Asked on May 19, 2017

I want to start a garden. Where do I start?



4 answers
  • Marcia Lazenby
    on May 19, 2017

    by laying out your area...i use spray paint anytime i am trying to figure out the size in my yard for anything...then have the ground tilled up with a tiller....unless your going raised beds??
  • Cha20880301
    on May 19, 2017

    This has a lot of variables to it, like in the ground, raised, or tubbed garden. We will go with in the existing ground. First, gather your tools, fertilizers, potting soil, plants, seeds, and hose. Till the ground with a tiller, or break it up and chop it until it is loose with no huge clumps. Now you will want to empty the bag of potting soil and mix it with your tilled soil. Lay out your plant/seeds into rows the way you want them. Plant them at least 8-10 inches apart to allow for growth of smaller plants and at least a foot apart for larger plants (tomatoes, beans, etc.) Apply Miracle Grow after planting according to its directions to make sure you plants are getting enough nourishment. If you find you like gardening you can get into prepping your ground in the fall for next year's plants by balancing soil ph, and proper nitrogen, as well, as a host of other soil preps for the serious gardening next spring. This will give you a taste of what it is like to grow your own foods to see if it is for you. Enjoy!
  • Rob7453153
    on May 19, 2017

    Do you want to start a vegetable garden, or improve the look of the front of your house with new flower beds? A good way to start is by finding out what planting zone you are in, meaning the seasonal temperature range. That will make a difference to the kinds of plants you can expect to do well. Walk around your neighborhood and look at what kinds of plants are doing well and whether they appeal to you, and the way they look around the house and each other. Take pictures so you can match them up with plants that are for sale in your local stores, or in catalogs. Some of the catalogs feature a pre-designed "shade garden" or "spring blooming garden," with a sketch of the design, how large an area to place it in, and you can order all the plants you need. It's laid out like a recipe.
    Before you buy anything, look at your house on a sunny day and check which parts of your yard get sun or shade and how many hours. You don't want to put a plant that requires "full sun" in a spot that gets less than 6 hours of sunlight because it won't do well in the wrong spot.
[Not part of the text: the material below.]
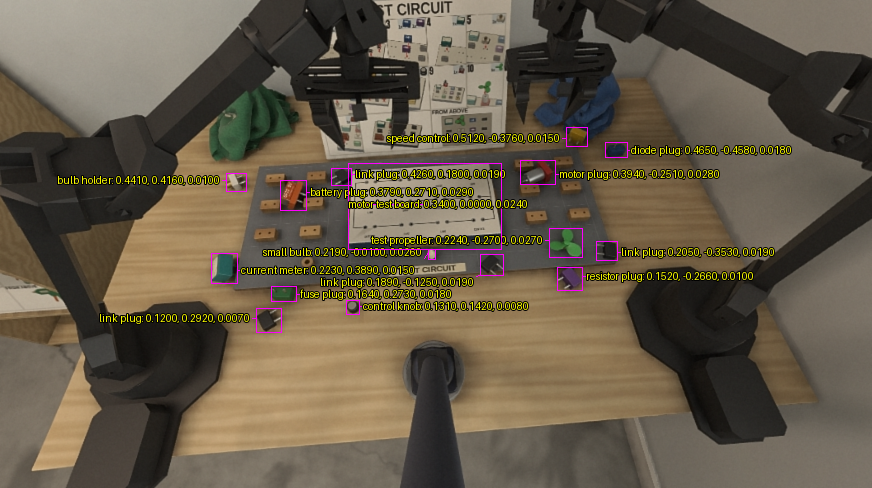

You can make a plan of where you want your garden beds to be and how you want them to look by sketching it out. There are also programs online to help you create a garden plan, though these are generally ambitious.
    If you want to start a vegetable garden, you must have a sunny area in your back yard. Many communities don't allow you to have a cornfield on your front lawn!
    Don't think that you have to have a finished garden -BOOM! -all at once, like on the TV shows. Plant a small area now, see what does well, then in the fall or next spring start to expand.
    One of my great pleasures is to visit a botanical garden in my area and see what they are growing, and I often find plants that I have never seen. These will often do well because they are growing in the same climate as where I live.
    Enjoy yourself. :)
  • Jewellmartin
    on May 20, 2017

    @Roberta. One of the stereotypes is of the gardener who spends all winter, pouring over seed magazines, making lists and diagrams of what will be planted in the spring. Well, you need to be a little like that gardener. You have already been given some very good advice, but you need to decide what you want to see when you look at your garden. I suggest you start small, but if you have the land, time and money, go as big as you want. You can always share your bounty with people you know, or with complete strangers, with a smile! Best wishes.